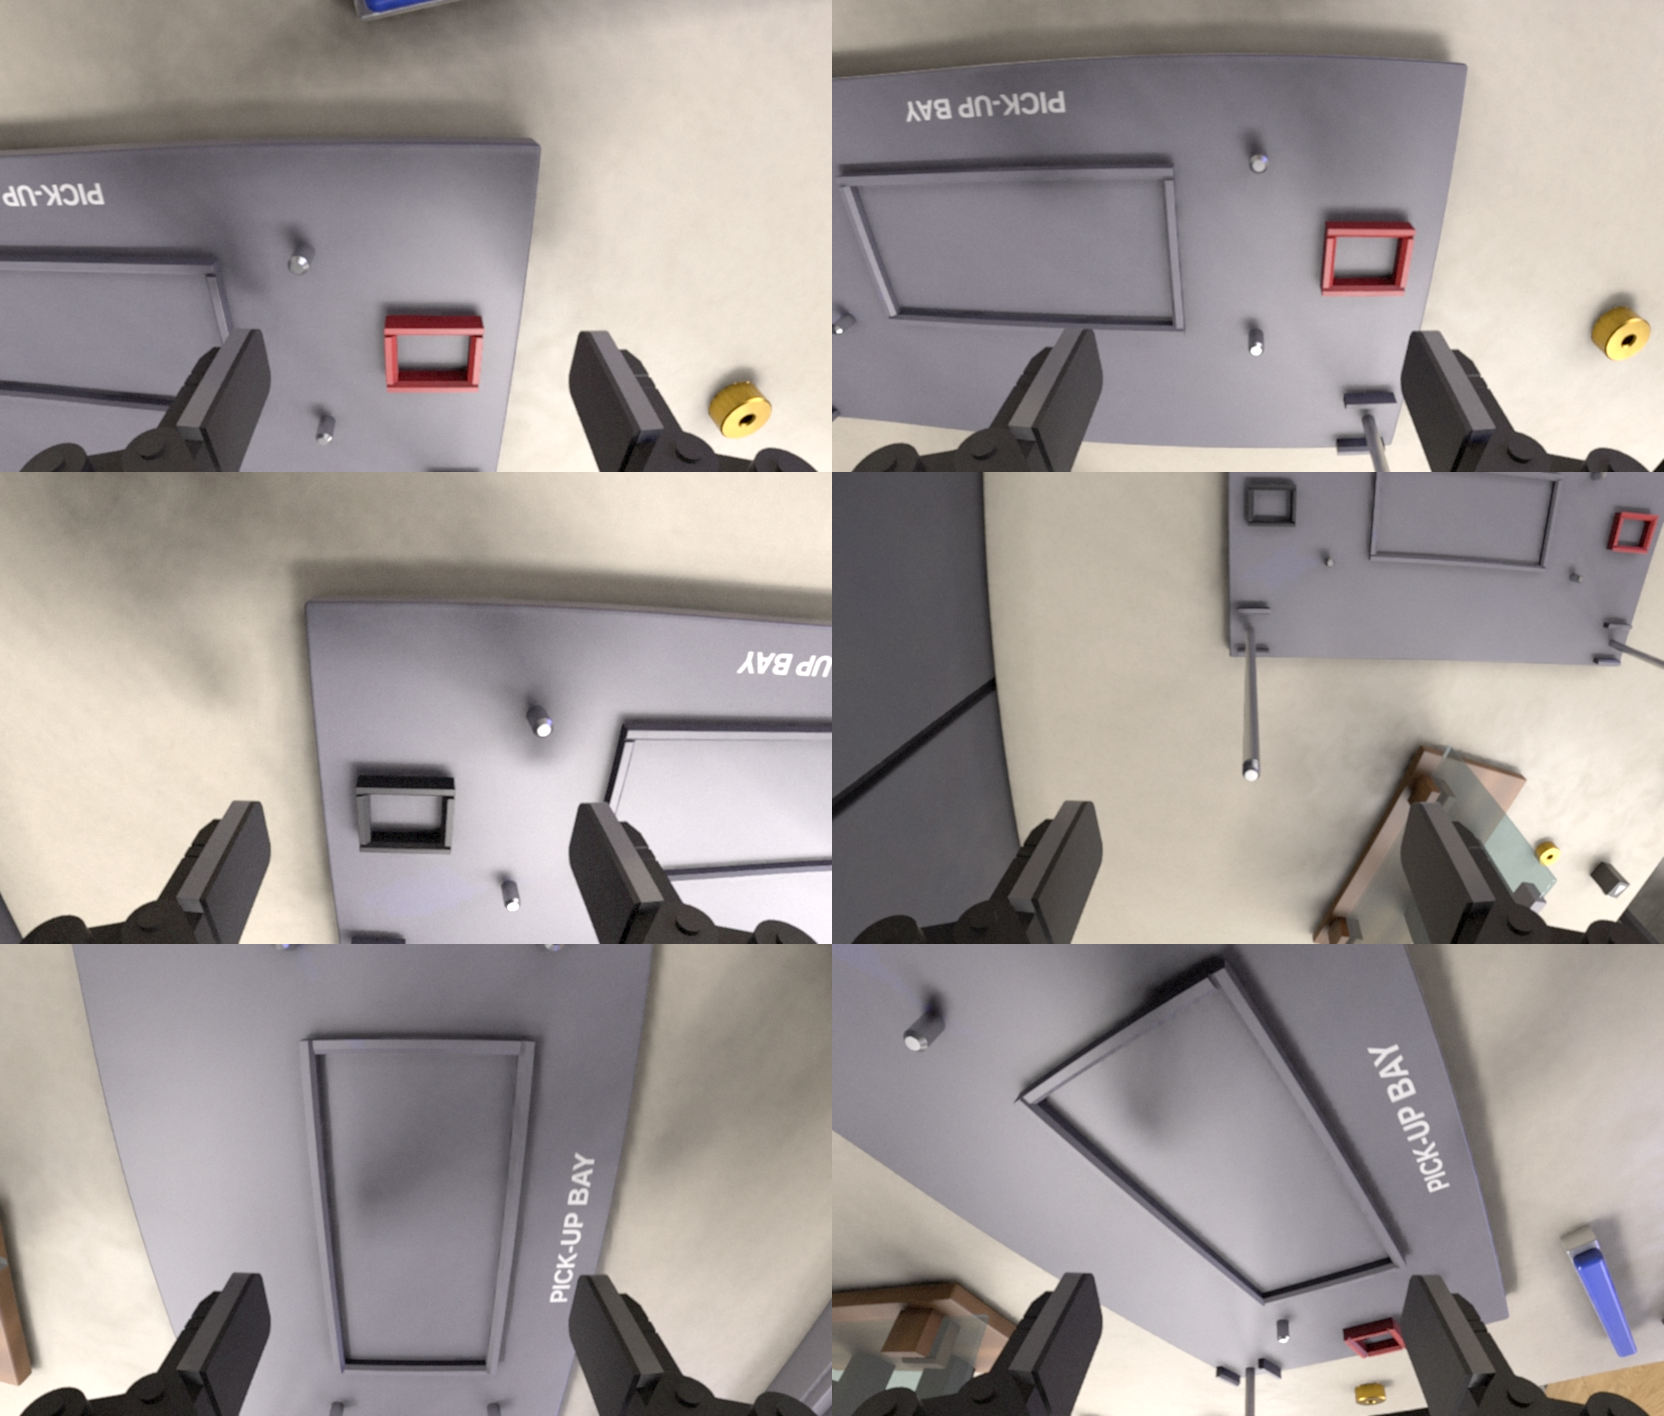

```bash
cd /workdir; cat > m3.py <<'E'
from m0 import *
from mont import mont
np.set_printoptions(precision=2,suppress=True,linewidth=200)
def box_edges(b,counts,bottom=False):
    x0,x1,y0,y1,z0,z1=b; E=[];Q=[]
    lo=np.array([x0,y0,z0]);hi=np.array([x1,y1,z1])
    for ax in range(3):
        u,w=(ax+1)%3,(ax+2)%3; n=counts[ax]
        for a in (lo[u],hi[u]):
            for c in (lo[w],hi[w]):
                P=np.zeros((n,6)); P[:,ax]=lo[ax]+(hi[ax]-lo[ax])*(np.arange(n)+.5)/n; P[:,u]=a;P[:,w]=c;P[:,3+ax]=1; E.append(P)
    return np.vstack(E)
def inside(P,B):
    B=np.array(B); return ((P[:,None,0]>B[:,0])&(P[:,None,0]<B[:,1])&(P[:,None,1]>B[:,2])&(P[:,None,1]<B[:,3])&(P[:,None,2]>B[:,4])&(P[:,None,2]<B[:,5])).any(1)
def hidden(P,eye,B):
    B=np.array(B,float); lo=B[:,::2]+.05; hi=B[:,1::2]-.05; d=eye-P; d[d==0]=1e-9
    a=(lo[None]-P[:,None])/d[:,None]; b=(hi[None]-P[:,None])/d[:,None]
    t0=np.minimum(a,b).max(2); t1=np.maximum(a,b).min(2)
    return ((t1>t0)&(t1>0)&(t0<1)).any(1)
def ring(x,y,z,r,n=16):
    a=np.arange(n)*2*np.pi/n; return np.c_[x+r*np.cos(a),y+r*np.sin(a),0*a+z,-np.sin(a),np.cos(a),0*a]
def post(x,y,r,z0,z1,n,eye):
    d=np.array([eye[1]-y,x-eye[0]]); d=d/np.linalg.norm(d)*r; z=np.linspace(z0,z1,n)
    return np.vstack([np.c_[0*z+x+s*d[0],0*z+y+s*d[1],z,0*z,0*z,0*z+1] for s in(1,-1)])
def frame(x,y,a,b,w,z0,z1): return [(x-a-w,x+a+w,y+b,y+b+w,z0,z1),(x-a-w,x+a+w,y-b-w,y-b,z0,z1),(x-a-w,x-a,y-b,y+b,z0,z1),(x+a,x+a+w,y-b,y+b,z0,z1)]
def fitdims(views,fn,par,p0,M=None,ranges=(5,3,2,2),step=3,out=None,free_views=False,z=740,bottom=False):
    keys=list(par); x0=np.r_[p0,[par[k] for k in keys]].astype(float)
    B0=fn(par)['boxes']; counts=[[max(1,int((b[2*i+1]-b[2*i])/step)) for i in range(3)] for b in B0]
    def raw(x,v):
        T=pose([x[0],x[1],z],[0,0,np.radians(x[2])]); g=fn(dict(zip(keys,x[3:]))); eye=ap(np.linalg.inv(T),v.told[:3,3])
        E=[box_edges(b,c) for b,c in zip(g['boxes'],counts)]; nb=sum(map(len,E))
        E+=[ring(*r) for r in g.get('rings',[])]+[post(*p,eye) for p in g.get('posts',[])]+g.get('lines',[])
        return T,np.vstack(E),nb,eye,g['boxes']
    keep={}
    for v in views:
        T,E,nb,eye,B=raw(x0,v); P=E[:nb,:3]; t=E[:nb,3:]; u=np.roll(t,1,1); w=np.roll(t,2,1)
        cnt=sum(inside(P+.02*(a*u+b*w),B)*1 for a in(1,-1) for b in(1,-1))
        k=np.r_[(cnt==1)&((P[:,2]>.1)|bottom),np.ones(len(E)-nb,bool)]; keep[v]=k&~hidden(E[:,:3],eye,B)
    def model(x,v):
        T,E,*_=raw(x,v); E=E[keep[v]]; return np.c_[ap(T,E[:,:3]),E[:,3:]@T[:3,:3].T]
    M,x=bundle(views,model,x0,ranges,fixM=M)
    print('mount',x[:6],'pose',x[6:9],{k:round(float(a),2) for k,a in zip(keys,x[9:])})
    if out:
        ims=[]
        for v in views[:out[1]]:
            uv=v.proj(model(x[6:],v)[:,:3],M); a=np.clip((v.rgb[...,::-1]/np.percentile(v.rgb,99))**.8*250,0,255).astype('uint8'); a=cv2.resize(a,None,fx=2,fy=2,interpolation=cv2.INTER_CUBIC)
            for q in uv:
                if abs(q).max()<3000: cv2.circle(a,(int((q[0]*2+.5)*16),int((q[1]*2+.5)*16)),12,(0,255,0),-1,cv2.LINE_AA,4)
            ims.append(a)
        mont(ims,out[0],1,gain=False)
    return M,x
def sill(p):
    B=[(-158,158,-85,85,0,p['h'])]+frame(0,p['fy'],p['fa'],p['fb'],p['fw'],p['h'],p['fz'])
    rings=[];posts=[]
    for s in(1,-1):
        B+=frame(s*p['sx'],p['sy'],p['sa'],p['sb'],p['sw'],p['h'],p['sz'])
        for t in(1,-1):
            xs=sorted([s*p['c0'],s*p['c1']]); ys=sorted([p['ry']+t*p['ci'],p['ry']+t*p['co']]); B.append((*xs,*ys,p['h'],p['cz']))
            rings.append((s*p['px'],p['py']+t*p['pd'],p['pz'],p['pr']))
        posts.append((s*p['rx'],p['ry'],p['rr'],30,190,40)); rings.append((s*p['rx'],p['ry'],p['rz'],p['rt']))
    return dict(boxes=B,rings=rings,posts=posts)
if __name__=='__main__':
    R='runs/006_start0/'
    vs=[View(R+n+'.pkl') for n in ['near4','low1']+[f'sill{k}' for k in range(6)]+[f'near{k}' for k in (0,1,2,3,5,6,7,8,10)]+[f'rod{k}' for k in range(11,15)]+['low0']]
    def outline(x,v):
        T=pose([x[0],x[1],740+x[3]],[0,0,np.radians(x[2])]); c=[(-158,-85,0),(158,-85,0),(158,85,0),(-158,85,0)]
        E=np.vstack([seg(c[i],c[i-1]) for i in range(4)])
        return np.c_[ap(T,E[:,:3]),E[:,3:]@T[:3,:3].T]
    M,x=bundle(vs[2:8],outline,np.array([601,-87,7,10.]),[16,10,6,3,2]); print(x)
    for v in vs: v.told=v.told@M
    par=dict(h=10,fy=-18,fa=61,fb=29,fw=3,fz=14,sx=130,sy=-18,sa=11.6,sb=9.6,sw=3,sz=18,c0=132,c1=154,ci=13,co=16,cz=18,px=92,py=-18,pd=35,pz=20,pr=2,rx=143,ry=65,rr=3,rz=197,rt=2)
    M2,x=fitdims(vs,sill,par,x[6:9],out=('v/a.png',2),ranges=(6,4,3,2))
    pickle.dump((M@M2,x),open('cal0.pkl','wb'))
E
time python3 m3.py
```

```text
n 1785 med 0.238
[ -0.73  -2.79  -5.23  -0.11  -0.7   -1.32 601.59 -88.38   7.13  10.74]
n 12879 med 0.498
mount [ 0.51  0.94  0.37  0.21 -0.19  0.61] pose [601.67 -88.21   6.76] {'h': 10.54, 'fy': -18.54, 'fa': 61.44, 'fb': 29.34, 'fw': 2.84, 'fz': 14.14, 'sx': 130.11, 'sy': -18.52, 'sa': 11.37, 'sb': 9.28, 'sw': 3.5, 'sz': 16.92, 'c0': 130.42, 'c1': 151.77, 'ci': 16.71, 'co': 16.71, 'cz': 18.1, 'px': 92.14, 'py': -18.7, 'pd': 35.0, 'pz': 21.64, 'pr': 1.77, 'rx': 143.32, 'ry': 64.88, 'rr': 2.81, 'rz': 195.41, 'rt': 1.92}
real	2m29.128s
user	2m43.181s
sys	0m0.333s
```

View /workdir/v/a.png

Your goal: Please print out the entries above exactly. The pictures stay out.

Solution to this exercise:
```bash
cd /workdir; cat > m3.py <<'E'
from m0 import *
from mont import mont
np.set_printoptions(precision=2,suppress=True,linewidth=200)
def box_edges(b,counts,bottom=False):
    x0,x1,y0,y1,z0,z1=b; E=[];Q=[]
    lo=np.array([x0,y0,z0]);hi=np.array([x1,y1,z1])
    for ax in range(3):
        u,w=(ax+1)%3,(ax+2)%3; n=counts[ax]
        for a in (lo[u],hi[u]):
            for c in (lo[w],hi[w]):
                P=np.zeros((n,6)); P[:,ax]=lo[ax]+(hi[ax]-lo[ax])*(np.arange(n)+.5)/n; P[:,u]=a;P[:,w]=c;P[:,3+ax]=1; E.append(P)
    return np.vstack(E)
def inside(P,B):
    B=np.array(B); return ((P[:,None,0]>B[:,0])&(P[:,None,0]<B[:,1])&(P[:,None,1]>B[:,2])&(P[:,None,1]<B[:,3])&(P[:,None,2]>B[:,4])&(P[:,None,2]<B[:,5])).any(1)
def hidden(P,eye,B):
    B=np.array(B,float); lo=B[:,::2]+.05; hi=B[:,1::2]-.05; d=eye-P; d[d==0]=1e-9
    a=(lo[None]-P[:,None])/d[:,None]; b=(hi[None]-P[:,None])/d[:,None]
    t0=np.minimum(a,b).max(2); t1=np.maximum(a,b).min(2)
    return ((t1>t0)&(t1>0)&(t0<1)).any(1)
def ring(x,y,z,r,n=16):
    a=np.arange(n)*2*np.pi/n; return np.c_[x+r*np.cos(a),y+r*np.sin(a),0*a+z,-np.sin(a),np.cos(a),0*a]
def post(x,y,r,z0,z1,n,eye):
    d=np.array([eye[1]-y,x-eye[0]]); d=d/np.linalg.norm(d)*r; z=np.linspace(z0,z1,n)
    return np.vstack([np.c_[0*z+x+s*d[0],0*z+y+s*d[1],z,0*z,0*z,0*z+1] for s in(1,-1)])
def frame(x,y,a,b,w,z0,z1): return [(x-a-w,x+a+w,y+b,y+b+w,z0,z1),(x-a-w,x+a+w,y-b-w,y-b,z0,z1),(x-a-w,x-a,y-b,y+b,z0,z1),(x+a,x+a+w,y-b,y+b,z0,z1)]
def fitdims(views,fn,par,p0,M=None,ranges=(5,3,2,2),step=3,out=None,free_views=False,z=740,bottom=False):
    keys=list(par); x0=np.r_[p0,[par[k] for k in keys]].astype(float)
    B0=fn(par)['boxes']; counts=[[max(1,int((b[2*i+1]-b[2*i])/step)) for i in range(3)] for b in B0]
    def raw(x,v):
        T=pose([x[0],x[1],z],[0,0,np.radians(x[2])]); g=fn(dict(zip(keys,x[3:]))); eye=ap(np.linalg.inv(T),v.told[:3,3])
        E=[box_edges(b,c) for b,c in zip(g['boxes'],counts)]; nb=sum(map(len,E))
        E+=[ring(*r) for r in g.get('rings',[])]+[post(*p,eye) for p in g.get('posts',[])]+g.get('lines',[])
        return T,np.vstack(E),nb,eye,g['boxes']
    keep={}
    for v in views:
        T,E,nb,eye,B=raw(x0,v); P=E[:nb,:3]; t=E[:nb,3:]; u=np.roll(t,1,1); w=np.roll(t,2,1)
        cnt=sum(inside(P+.02*(a*u+b*w),B)*1 for a in(1,-1) for b in(1,-1))
        k=np.r_[(cnt==1)&((P[:,2]>.1)|bottom),np.ones(len(E)-nb,bool)]; keep[v]=k&~hidden(E[:,:3],eye,B)
    def model(x,v):
        T,E,*_=raw(x,v); E=E[keep[v]]; return np.c_[ap(T,E[:,:3]),E[:,3:]@T[:3,:3].T]
    M,x=bundle(views,model,x0,ranges,fixM=M)
    print('mount',x[:6],'pose',x[6:9],{k:round(float(a),2) for k,a in zip(keys,x[9:])})
    if out:
        ims=[]
        for v in views[:out[1]]:
            uv=v.proj(model(x[6:],v)[:,:3],M); a=np.clip((v.rgb[...,::-1]/np.percentile(v.rgb,99))**.8*250,0,255).astype('uint8'); a=cv2.resize(a,None,fx=2,fy=2,interpolation=cv2.INTER_CUBIC)
            for q in uv:
                if abs(q).max()<3000: cv2.circle(a,(int((q[0]*2+.5)*16),int((q[1]*2+.5)*16)),12,(0,255,0),-1,cv2.LINE_AA,4)
            ims.append(a)
        mont(ims,out[0],1,gain=False)
    return M,x
def sill(p):
    B=[(-158,158,-85,85,0,p['h'])]+frame(0,p['fy'],p['fa'],p['fb'],p['fw'],p['h'],p['fz'])
    rings=[];posts=[]
    for s in(1,-1):
        B+=frame(s*p['sx'],p['sy'],p['sa'],p['sb'],p['sw'],p['h'],p['sz'])
        for t in(1,-1):
            xs=sorted([s*p['c0'],s*p['c1']]); ys=sorted([p['ry']+t*p['ci'],p['ry']+t*p['co']]); B.append((*xs,*ys,p['h'],p['cz']))
            rings.append((s*p['px'],p['py']+t*p['pd'],p['pz'],p['pr']))
        posts.append((s*p['rx'],p['ry'],p['rr'],30,190,40)); rings.append((s*p['rx'],p['ry'],p['rz'],p['rt']))
    return dict(boxes=B,rings=rings,posts=posts)
if __name__=='__main__':
    R='runs/006_start0/'
    vs=[View(R+n+'.pkl') for n in ['near4','low1']+[f'sill{k}' for k in range(6)]+[f'near{k}' for k in (0,1,2,3,5,6,7,8,10)]+[f'rod{k}' for k in range(11,15)]+['low0']]
    def outline(x,v):
        T=pose([x[0],x[1],740+x[3]],[0,0,np.radians(x[2])]); c=[(-158,-85,0),(158,-85,0),(158,85,0),(-158,85,0)]
        E=np.vstack([seg(c[i],c[i-1]) for i in range(4)])
        return np.c_[ap(T,E[:,:3]),E[:,3:]@T[:3,:3].T]
    M,x=bundle(vs[2:8],outline,np.array([601,-87,7,10.]),[16,10,6,3,2]); print(x)
    for v in vs: v.told=v.told@M
    par=dict(h=10,fy=-18,fa=61,fb=29,fw=3,fz=14,sx=130,sy=-18,sa=11.6,sb=9.6,sw=3,sz=18,c0=132,c1=154,ci=13,co=16,cz=18,px=92,py=-18,pd=35,pz=20,pr=2,rx=143,ry=65,rr=3,rz=197,rt=2)
    M2,x=fitdims(vs,sill,par,x[6:9],out=('v/a.png',2),ranges=(6,4,3,2))
    pickle.dump((M@M2,x),open('cal0.pkl','wb'))
E
time python3 m3.py
```

```text
n 1785 med 0.238
[ -0.73  -2.79  -5.23  -0.11  -0.7   -1.32 601.59 -88.38   7.13  10.74]
n 12879 med 0.498
mount [ 0.51  0.94  0.37  0.21 -0.19  0.61] pose [601.67 -88.21   6.76] {'h': 10.54, 'fy': -18.54, 'fa': 61.44, 'fb': 29.34, 'fw': 2.84, 'fz': 14.14, 'sx': 130.11, 'sy': -18.52, 'sa': 11.37, 'sb': 9.28, 'sw': 3.5, 'sz': 16.92, 'c0': 130.42, 'c1': 151.77, 'ci': 16.71, 'co': 16.71, 'cz': 18.1, 'px': 92.14, 'py': -18.7, 'pd': 35.0, 'pz': 21.64, 'pr': 1.77, 'rx': 143.32, 'ry': 64.88, 'rr': 2.81, 'rz': 195.41, 'rt': 1.92}
real	2m29.128s
user	2m43.181s
sys	0m0.333s
```

View /workdir/v/a.png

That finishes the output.